About the job
Modeling Expertise:
- Proven experience in designing and implementing propensity models focused on cross-selling and upselling opportunities.
- In-depth knowledge of Next Best Action / Next Best Offer systems.
- Solid understanding of supervised learning methodologies, uplift modeling, and causal inference techniques.
Programming & Engineering:
- Proficient in Python (required); knowledge of R or Scala is advantageous.
- Experience with distributed computing frameworks such as Spark, Dask, or Ray.
- Skilled in developing production-level ML pipelines using tools like Airflow, MLflow, or Kubeflow.
- Strong familiarity with software engineering best practices including version control, CI/CD, and thorough testing.
Data Infrastructure:
- Experience with cloud platforms (AWS/GCP/Azure) and data warehouses (Snowflake, BigQuery, Redshift).
- Excellent SQL skills; adept at optimizing queries and handling large datasets.
MLOps & Deployment:
- Proven ability to deploy models to production using APIs or streaming technologies (Kafka, Flink).
- Experienced in model versioning, experiment management, and deployment practices with MLflow, SageMaker, or Vertex AI.
Monitoring & Observability:
- Capable of establishing model monitoring, drift detection, and alerting systems utilizing Prometheus, Grafana, Evidently, or custom dashboards.

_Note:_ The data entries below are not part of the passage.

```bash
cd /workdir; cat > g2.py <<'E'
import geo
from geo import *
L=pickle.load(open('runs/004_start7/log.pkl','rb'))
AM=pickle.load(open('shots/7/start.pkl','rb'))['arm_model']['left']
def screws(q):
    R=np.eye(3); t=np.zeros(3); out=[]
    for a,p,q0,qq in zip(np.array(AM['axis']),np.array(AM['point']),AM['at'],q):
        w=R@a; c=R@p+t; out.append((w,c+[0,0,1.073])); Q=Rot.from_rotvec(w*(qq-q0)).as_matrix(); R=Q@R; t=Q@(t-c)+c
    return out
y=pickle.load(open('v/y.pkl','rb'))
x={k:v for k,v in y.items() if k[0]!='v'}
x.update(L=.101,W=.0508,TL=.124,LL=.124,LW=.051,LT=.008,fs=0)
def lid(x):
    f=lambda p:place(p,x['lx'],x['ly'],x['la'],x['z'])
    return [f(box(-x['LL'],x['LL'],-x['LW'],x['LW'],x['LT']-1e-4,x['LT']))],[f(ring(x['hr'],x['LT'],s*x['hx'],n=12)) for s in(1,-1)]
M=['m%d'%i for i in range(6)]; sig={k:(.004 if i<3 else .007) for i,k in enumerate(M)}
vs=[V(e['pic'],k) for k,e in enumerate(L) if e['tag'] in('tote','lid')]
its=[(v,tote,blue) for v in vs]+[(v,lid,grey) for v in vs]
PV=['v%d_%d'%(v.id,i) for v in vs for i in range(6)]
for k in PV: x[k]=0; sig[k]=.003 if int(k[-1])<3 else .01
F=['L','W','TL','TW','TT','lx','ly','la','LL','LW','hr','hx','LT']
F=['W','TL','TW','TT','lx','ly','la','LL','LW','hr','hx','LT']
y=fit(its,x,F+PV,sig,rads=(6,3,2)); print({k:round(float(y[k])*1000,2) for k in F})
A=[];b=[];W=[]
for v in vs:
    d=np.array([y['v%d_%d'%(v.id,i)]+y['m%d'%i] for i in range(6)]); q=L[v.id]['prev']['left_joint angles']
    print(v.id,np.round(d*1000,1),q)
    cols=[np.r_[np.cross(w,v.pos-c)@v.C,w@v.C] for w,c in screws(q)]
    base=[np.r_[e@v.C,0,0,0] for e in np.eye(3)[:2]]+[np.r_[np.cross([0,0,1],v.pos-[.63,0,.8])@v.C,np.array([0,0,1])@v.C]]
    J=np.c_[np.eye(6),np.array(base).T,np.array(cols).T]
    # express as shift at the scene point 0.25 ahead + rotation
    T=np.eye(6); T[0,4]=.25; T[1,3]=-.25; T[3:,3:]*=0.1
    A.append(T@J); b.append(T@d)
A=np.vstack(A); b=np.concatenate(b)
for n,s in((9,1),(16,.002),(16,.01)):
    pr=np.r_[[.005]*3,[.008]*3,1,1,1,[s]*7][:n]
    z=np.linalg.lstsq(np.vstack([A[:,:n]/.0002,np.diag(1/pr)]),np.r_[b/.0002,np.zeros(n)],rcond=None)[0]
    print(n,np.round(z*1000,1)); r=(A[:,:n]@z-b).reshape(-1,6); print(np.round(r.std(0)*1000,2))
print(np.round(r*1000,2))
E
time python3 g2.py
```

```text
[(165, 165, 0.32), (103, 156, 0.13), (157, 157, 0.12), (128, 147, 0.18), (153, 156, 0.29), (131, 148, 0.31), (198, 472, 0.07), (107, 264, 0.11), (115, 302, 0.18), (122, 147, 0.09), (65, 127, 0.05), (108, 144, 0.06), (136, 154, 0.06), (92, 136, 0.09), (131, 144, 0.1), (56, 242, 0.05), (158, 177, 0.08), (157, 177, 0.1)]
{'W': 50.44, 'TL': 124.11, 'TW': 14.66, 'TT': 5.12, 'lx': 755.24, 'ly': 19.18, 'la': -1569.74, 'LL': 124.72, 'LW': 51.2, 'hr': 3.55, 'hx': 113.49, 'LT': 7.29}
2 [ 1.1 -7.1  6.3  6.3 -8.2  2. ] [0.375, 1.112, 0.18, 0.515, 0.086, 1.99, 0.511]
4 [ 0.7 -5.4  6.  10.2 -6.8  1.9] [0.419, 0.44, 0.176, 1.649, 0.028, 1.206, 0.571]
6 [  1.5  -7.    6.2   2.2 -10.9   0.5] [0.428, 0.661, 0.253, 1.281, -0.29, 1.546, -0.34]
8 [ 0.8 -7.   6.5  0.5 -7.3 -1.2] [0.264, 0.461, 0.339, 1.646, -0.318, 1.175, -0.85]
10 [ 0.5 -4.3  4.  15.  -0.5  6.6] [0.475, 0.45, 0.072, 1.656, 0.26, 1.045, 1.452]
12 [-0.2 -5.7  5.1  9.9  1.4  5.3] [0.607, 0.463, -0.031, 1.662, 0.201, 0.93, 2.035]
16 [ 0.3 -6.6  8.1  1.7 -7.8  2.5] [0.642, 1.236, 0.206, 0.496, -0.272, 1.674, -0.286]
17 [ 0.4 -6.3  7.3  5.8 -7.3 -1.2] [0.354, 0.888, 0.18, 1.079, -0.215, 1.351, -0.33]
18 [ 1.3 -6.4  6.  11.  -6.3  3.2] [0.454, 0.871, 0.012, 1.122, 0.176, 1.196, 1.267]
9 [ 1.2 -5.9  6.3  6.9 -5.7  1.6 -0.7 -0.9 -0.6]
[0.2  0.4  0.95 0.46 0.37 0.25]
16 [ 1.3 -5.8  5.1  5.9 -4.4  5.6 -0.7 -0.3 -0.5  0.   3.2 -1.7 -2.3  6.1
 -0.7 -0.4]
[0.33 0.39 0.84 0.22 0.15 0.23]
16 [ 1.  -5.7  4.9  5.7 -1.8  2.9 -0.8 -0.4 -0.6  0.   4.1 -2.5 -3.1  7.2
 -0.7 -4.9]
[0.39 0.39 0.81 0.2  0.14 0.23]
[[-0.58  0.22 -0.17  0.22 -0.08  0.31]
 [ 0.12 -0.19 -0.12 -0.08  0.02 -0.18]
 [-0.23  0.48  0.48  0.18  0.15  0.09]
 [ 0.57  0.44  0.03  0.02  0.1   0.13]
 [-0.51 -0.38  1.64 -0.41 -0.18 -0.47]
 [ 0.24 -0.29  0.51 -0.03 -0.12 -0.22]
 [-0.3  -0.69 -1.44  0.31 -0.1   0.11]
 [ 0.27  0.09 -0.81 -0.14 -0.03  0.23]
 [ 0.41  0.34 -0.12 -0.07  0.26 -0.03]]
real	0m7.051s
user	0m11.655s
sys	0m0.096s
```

- Familiarity with logging frameworks and performance profiling for ML services.
GenAI (Preferred):
- Experience with Large Language Models, embeddings, prompt engineering, and vector databases (e.g., FAISS, Pinecone).
- Ability to incorporate GenAI into decision-making systems or customer-facing applications.
Leadership & Collaboration:
- Proven leadership skills to guide senior data scientists while maintaining a hands-on approach.
- Adept at collaborating with product managers, engineers, and business stakeholders.